Wie die Bewohner von Uderns die Ereignisse miterlebten, schildert der Kaplan von Uderns, Othmar Stuefer, in seinen Aufzeichnungen 177. »Tirol em­pörte sich mit Beihilfe einiger österreichischer Truppen am 11. April 1809 wider die bayerische Regierung, vertrieb das bayerische Militär aus Tirol und die tirolischen Bauernschützen transportierten schon am 12. April hier nach Zell und sodann ins Österreich ische viele bayerische gefangene Solda­ten; aber am 15. Mai 1809 brachen die Bayern wie­der herein, verbrannten SChlitters, St. Margare­then, Schwaz und Vomp, am 23. aber kehrten die Bayern wieder zurück, weil sie Innsbruck nicht er­oberten. Sie entschlüpften durch den Angererberg nach Kufstein und den 31. Mai zogen sie ganz ab, nachdem sie zuvor der Landsturm und die Schüt­zen von allen Seiten verfolgt hatten. Allein in der Mitte des Oktobers 1809 kamen die Bayern wieder mit ganzer Macht.«
Der Kurat von Straß, Siard Haser, berichtet ebenfalls über diese Ereignisse, wobei er besonders den Wi­derstandswillen betonte178:
»Auch in den Dörfern Ried und Uderns ließen sich die Leute durch nichts abhalten.«
Im November 1809 kam es schließlich zur letzten und entscheidenden Bergiselschlacht, in der' die Uderner Schützen unter Hauptmann Thomas Penz bei Judenstein eingesetzt wurden.
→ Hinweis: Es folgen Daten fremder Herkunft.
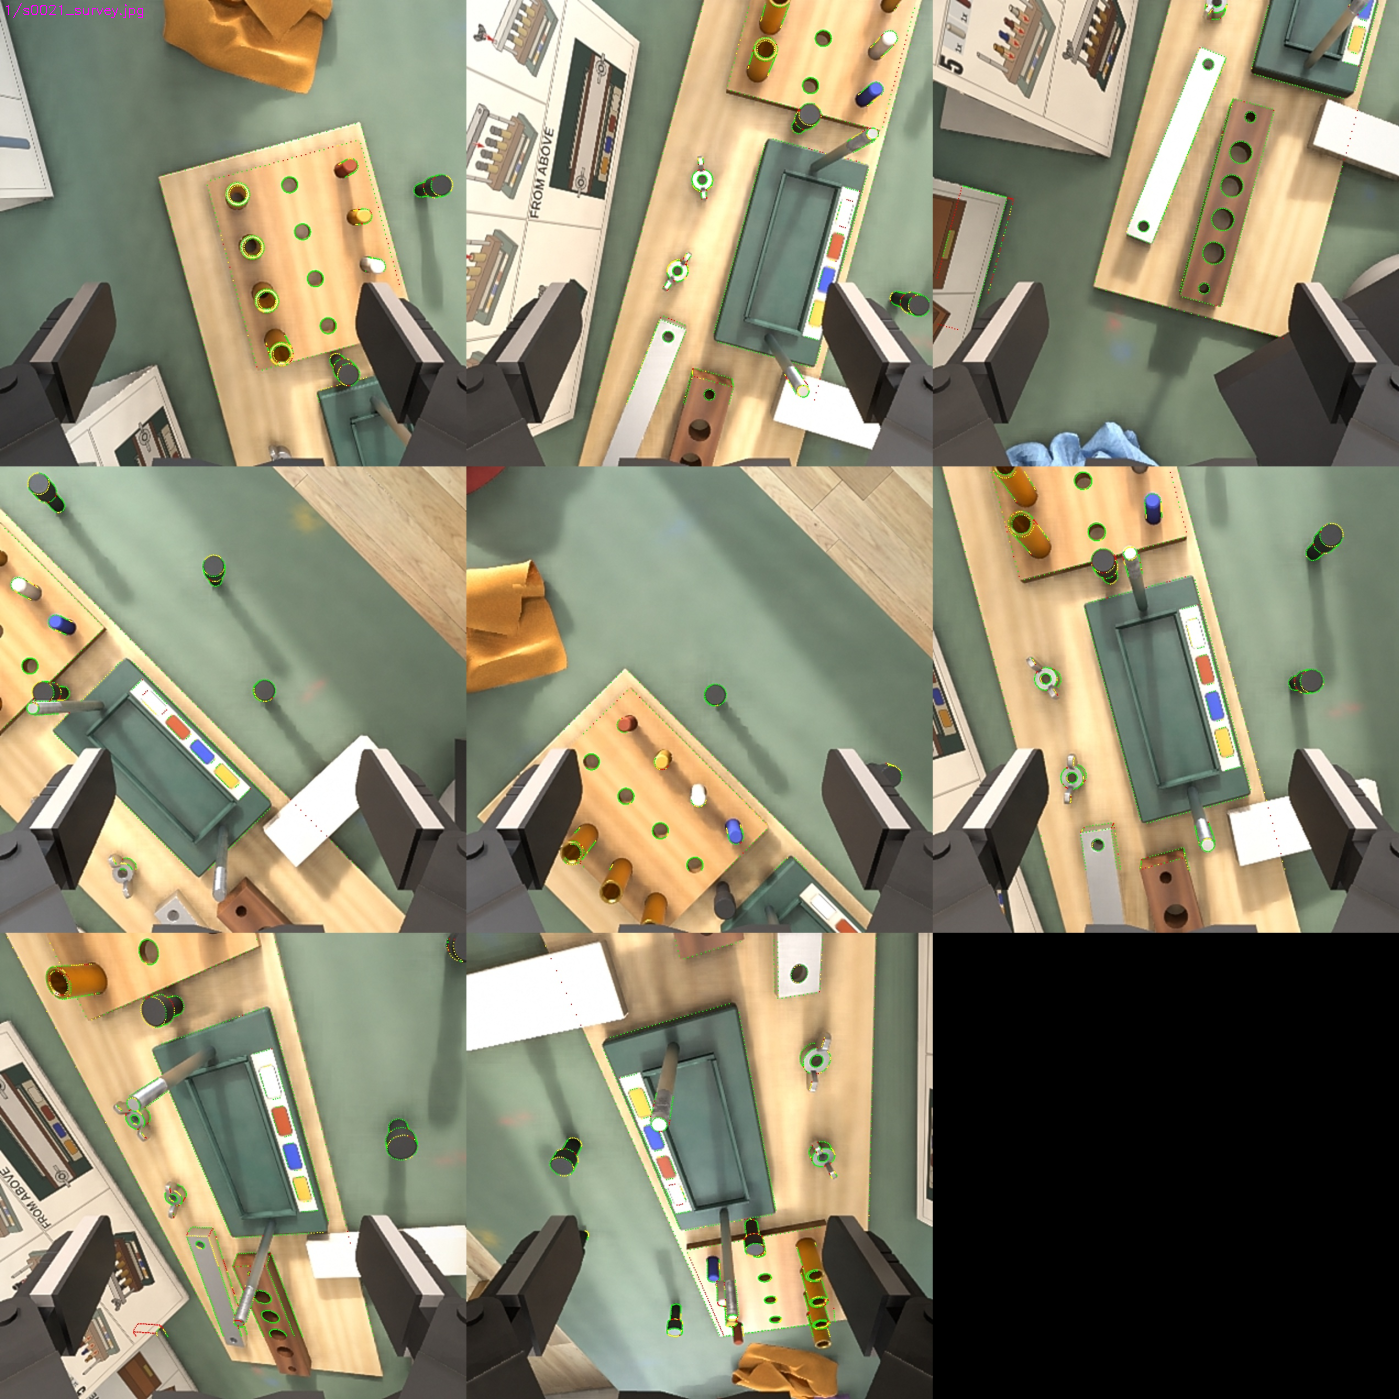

Eine andere Abteilung war schließlich noch an einem Gefecht bei Zell beteiligt. Während der gesamten Kämpfe hatte Uderns keinen einzigen Toten zu beklagen179. Nachdem der Aufstand der Tiroler niedergeschla­gen war, verlegte man französische Truppen nach Uderns, die hier bis Feber 1810 blieben. Die Bevöl­kerung fühlte sich offenbar nicht bedroht, denn der Uderner Kaplan berichtete, daß »jedermann so­dann seine vorher versteckten Sachen in seine Wohnung zurücktrug« 18°.
1837 kam die Gemeinde Uderns zum Gericht Fügen und rückte mit der Fügener Schützen kompanie aus.
Bereits 1838 bot sich dazu eine Gelegenheit anläßlich der Erbhuldigung von Kaiser Ferdinand
Dieses Ereignis endete jedoch tragisch. Der dama­lige Lehrer Johann Dengg berichtet darüber181: »Am Tage vor der Huldigung wurde diese Kompa­ nie in Hall einquartiert, wo dann ein schlecht ge­ mauertes Haus einstürzte und 16 Schützen dieser Kompanie begrub. Von der Gemeinde Uderns wur­den zwei Schützen, Alois Rainer von Finsing und Alois Pircher von Kleinboden, getötet«.
1848, 1858 und 1866 mußten zur Verteidigung des Landes Tirol „ Freiwillige Landesschützen“ aufgeboten werden.
1858 stand die 142 Mann starke Fügener Kompanie unter dem Befehl von Michael Lackner, Bäckersohn von Finsing.

Nach dem Zusammenbruch der Monarchie 1918 kam den Schützen keinerlei Bedeutung für das Militärwesen mehr zu, nachdem schon die Einführung der allgemeinen Wehrplicht in Tirol im 19. Jahrhundert ihre Bedeutung für die Landesverteidigung wesentlich geschmälert hatte. Trotzdem blieb wie auch sonst in Tirol die Uderner Schützenkompanie bestehen. Ihre derzeitige Funktion ist im gesellschaftlichen Leben der Gemeinde zu suchen. Sie umfasst 116 Schützen und 5 Makedenderinnen.